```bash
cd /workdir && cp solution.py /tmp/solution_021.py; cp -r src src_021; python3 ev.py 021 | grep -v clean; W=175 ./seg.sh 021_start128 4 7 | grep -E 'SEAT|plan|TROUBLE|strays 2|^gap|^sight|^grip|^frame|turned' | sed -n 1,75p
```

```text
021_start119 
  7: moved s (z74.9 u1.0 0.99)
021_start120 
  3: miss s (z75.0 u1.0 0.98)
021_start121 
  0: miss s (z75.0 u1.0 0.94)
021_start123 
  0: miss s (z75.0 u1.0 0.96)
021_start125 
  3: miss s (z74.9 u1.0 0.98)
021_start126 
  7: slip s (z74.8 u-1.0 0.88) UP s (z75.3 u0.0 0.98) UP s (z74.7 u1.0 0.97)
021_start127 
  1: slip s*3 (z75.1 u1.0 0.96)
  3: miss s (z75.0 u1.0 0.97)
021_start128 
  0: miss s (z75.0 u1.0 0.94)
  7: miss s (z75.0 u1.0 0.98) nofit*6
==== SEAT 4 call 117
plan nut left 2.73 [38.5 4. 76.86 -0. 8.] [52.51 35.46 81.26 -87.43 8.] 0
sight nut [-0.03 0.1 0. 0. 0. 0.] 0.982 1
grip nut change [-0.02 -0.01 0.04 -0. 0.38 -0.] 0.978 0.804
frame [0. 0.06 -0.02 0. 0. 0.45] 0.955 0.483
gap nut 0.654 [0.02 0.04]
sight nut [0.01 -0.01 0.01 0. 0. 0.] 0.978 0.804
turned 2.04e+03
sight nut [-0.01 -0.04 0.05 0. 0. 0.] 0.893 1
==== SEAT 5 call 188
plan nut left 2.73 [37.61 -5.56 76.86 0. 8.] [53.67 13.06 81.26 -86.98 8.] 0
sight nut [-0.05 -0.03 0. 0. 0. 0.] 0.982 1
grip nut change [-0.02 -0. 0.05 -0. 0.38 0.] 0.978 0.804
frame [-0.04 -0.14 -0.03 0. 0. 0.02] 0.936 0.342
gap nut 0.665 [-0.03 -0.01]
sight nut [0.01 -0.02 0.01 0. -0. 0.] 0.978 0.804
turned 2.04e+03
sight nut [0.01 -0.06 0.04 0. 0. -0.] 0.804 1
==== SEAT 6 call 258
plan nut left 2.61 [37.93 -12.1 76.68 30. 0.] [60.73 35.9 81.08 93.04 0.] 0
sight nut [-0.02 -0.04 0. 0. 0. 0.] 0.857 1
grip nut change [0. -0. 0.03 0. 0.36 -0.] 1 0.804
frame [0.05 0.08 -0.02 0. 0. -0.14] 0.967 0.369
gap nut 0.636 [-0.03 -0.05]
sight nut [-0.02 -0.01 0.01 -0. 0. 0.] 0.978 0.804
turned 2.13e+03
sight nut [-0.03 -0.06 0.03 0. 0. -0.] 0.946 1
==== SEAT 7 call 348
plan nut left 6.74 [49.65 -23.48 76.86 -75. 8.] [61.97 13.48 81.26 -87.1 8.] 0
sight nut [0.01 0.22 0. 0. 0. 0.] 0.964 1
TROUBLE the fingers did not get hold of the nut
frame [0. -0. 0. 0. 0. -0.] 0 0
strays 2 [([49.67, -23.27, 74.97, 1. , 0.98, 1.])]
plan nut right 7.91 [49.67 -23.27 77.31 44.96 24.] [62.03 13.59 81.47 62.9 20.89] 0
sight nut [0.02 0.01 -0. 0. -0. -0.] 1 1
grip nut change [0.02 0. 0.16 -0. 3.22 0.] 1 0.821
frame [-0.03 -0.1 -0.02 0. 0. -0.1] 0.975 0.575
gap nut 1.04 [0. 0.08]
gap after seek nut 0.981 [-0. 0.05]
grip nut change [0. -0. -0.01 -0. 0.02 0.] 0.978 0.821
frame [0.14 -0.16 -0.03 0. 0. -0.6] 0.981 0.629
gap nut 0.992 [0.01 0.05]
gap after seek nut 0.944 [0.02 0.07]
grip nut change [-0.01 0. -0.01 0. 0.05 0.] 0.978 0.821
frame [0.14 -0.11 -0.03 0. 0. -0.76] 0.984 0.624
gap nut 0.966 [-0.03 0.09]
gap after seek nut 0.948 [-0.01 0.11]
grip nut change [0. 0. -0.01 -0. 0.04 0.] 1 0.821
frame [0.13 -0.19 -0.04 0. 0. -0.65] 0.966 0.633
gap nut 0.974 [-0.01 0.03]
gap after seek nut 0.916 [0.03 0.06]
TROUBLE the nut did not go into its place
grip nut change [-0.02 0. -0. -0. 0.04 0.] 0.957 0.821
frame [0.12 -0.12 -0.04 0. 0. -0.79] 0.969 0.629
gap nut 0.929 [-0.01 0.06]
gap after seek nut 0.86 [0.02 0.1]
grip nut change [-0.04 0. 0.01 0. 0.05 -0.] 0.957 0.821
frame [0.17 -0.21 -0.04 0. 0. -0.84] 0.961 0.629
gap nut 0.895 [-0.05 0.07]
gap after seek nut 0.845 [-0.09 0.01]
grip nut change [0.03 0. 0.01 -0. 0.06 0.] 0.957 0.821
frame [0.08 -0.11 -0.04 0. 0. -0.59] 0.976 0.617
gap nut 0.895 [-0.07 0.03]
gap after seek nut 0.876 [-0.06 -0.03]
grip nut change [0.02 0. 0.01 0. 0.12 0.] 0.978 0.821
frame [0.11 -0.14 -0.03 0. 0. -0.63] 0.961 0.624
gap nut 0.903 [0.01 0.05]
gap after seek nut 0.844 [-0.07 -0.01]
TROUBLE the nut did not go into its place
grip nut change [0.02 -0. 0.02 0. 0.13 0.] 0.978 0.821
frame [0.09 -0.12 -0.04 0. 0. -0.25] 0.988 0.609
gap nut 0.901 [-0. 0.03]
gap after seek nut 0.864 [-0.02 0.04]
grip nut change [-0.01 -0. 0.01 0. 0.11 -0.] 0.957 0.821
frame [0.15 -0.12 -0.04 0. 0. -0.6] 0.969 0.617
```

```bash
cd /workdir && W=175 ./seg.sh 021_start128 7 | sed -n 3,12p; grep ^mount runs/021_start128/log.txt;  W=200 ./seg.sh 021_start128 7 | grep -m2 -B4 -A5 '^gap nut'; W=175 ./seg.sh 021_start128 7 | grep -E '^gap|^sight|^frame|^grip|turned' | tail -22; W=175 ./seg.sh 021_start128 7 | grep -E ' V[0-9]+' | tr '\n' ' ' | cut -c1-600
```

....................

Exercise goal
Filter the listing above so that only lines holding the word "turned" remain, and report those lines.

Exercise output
cd /workdir && cp solution.py /tmp/solution_021.py; cp -r src src_021; python3 ev.py 021 | grep -v clean; W=175 ./seg.sh 021_start128 4 7 | grep -E 'SEAT|plan|TROUBLE|strays 2|^gap|^sight|^grip|^frame|turned' | sed -n 1,75p
turned 2.04e+03
turned 2.04e+03
turned 2.13e+03
cd /workdir && W=175 ./seg.sh 021_start128 7 | sed -n 3,12p; grep ^mount runs/021_start128/log.txt;  W=200 ./seg.sh 021_start128 7 | grep -m2 -B4 -A5 '^gap nut'; W=175 ./seg.sh 021_start128 7 | grep -E '^gap|^sight|^frame|^grip|turned' | tail -22; W=175 ./seg.sh 021_start128 7 | grep -E ' V[0-9]+' | tr '\n' ' ' | cut -c1-600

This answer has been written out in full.